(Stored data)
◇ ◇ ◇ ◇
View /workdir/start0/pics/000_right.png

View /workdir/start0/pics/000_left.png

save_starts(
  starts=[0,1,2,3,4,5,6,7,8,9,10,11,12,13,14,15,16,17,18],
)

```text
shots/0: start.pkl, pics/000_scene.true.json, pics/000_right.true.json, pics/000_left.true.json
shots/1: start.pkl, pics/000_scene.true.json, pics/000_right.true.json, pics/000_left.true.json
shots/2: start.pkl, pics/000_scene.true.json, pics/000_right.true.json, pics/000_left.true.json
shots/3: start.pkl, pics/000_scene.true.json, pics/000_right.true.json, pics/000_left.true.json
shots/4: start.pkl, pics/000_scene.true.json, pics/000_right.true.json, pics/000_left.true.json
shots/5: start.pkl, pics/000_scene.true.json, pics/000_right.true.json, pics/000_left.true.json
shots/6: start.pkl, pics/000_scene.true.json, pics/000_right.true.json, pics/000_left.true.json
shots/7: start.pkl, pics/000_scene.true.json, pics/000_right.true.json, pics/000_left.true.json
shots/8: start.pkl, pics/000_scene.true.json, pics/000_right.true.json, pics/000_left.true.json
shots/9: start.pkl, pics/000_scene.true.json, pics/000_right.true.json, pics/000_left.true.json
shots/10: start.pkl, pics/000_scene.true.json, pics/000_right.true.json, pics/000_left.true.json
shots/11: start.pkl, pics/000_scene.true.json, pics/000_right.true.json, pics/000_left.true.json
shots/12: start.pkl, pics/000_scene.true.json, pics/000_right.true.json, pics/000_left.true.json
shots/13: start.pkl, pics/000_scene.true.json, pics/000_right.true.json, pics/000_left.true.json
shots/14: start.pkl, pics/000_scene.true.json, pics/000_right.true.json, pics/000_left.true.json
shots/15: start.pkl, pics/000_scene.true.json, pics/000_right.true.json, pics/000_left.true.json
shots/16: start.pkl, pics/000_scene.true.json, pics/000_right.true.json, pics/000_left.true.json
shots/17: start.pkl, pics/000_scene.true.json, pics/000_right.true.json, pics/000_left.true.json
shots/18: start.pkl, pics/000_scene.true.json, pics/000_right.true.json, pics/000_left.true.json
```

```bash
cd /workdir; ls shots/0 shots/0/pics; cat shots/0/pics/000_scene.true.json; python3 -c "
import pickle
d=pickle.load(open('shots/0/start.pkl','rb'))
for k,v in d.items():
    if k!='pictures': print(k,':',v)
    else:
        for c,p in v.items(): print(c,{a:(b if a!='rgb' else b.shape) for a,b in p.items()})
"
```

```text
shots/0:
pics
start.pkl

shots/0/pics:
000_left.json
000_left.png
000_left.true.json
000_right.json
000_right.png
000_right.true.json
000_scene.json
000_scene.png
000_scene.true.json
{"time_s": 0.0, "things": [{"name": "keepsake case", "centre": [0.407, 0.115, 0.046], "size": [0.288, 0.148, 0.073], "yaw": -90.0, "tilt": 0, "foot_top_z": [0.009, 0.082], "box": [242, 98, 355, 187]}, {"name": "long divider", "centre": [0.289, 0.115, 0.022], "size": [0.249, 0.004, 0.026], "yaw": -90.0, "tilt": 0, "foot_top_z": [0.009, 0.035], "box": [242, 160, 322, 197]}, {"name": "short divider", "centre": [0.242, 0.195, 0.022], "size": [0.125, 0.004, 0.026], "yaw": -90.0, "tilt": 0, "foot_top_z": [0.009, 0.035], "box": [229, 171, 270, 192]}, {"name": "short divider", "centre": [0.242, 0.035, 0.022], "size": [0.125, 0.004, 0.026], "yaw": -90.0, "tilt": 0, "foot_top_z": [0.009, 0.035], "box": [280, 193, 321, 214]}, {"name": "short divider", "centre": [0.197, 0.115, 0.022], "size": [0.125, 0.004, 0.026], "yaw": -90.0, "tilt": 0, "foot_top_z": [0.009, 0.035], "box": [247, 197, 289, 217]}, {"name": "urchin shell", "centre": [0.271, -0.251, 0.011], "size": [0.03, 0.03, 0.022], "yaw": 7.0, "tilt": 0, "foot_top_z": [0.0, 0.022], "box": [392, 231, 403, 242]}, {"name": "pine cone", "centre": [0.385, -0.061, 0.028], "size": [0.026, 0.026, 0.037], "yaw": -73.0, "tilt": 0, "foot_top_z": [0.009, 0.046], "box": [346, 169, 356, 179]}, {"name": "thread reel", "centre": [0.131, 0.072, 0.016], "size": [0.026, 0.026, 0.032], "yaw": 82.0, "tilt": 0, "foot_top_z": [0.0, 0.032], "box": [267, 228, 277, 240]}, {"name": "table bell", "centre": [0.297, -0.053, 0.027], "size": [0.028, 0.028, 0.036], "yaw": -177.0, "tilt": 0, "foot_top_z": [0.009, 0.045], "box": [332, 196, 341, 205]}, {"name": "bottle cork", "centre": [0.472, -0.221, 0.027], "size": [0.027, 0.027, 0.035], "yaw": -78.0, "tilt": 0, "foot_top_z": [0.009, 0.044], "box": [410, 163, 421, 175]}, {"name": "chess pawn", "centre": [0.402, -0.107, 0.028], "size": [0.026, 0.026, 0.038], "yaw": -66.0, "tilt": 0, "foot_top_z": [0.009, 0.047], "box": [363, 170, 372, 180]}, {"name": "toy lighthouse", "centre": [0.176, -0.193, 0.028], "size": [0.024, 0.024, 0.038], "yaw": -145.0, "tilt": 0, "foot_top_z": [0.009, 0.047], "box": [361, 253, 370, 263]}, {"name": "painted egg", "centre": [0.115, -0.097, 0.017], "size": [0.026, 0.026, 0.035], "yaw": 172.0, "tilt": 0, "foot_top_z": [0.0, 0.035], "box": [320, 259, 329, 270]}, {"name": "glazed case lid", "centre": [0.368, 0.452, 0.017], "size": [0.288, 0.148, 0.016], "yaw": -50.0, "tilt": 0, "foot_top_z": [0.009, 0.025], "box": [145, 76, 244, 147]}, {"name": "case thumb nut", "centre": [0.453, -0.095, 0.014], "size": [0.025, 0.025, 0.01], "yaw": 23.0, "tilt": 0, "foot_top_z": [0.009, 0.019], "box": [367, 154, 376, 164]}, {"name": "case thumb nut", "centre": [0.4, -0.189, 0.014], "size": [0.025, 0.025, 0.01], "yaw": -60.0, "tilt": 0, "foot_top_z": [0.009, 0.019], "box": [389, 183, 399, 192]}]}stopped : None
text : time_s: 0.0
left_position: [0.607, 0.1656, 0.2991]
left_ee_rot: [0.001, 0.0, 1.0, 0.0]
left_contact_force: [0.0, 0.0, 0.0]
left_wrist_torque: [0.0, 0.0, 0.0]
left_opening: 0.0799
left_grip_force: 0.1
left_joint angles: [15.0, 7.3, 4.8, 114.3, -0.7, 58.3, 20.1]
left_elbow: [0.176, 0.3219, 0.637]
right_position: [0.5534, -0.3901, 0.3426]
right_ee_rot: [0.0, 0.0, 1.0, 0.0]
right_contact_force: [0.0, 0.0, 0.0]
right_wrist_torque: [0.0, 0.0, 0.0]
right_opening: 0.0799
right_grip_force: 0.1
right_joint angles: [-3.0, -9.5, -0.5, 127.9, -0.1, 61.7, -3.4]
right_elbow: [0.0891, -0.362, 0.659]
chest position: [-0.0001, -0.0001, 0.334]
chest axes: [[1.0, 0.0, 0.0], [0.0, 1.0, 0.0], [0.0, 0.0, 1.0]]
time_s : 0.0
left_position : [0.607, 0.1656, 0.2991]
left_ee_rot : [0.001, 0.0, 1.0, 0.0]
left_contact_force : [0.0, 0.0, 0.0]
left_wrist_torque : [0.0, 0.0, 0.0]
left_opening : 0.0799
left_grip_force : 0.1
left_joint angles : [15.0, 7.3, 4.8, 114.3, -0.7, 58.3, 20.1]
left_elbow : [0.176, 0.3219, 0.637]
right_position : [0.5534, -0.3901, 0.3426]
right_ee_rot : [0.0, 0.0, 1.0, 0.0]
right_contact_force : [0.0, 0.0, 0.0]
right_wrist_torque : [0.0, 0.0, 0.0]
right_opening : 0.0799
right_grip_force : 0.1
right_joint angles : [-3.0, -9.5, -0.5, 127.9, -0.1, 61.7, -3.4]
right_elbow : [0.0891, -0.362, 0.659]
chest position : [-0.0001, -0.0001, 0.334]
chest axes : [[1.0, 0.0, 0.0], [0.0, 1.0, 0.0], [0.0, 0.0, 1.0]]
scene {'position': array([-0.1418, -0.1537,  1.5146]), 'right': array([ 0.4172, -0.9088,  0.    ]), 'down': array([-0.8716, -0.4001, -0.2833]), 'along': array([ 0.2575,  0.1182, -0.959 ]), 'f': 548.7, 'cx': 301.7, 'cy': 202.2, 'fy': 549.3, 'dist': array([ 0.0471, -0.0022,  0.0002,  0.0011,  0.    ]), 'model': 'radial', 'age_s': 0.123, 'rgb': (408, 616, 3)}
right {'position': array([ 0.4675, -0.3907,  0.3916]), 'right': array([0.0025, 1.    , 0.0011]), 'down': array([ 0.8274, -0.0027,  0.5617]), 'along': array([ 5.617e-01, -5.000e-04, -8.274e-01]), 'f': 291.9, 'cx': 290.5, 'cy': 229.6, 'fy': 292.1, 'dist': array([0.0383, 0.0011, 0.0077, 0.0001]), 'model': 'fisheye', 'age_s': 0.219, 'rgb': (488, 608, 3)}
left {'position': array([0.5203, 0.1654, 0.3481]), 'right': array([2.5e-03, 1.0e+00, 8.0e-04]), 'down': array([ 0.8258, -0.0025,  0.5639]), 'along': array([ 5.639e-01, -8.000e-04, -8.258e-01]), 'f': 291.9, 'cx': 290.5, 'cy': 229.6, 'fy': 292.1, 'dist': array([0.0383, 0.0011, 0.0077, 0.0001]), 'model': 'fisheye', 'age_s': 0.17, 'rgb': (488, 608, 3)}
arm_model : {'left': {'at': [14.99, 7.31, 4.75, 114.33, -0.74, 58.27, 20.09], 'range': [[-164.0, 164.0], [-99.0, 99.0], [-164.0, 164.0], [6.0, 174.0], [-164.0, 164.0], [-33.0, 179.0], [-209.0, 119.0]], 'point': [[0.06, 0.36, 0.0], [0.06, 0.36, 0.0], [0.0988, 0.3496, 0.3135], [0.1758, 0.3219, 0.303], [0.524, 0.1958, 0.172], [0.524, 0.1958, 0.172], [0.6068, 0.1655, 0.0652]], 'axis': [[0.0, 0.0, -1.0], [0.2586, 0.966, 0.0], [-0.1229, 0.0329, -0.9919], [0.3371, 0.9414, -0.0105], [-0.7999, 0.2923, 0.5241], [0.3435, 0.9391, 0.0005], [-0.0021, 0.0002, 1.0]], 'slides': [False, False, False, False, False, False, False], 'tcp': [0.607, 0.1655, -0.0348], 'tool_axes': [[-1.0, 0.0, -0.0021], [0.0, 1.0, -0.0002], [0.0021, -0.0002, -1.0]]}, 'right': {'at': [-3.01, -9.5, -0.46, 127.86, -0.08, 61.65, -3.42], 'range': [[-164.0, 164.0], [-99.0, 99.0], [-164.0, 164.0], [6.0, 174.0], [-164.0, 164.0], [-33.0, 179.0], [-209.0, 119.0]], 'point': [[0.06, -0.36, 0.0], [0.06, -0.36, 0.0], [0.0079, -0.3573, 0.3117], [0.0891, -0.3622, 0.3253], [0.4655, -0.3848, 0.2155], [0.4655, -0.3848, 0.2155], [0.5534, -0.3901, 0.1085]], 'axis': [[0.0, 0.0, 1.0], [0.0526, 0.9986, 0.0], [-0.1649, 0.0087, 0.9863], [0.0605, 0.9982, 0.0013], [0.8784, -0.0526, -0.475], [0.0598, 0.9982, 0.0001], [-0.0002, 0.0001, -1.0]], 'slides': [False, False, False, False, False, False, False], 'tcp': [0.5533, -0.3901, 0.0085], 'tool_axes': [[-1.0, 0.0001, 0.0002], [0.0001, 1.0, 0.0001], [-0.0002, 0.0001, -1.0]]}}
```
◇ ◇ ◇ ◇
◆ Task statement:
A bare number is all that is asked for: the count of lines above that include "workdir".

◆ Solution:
3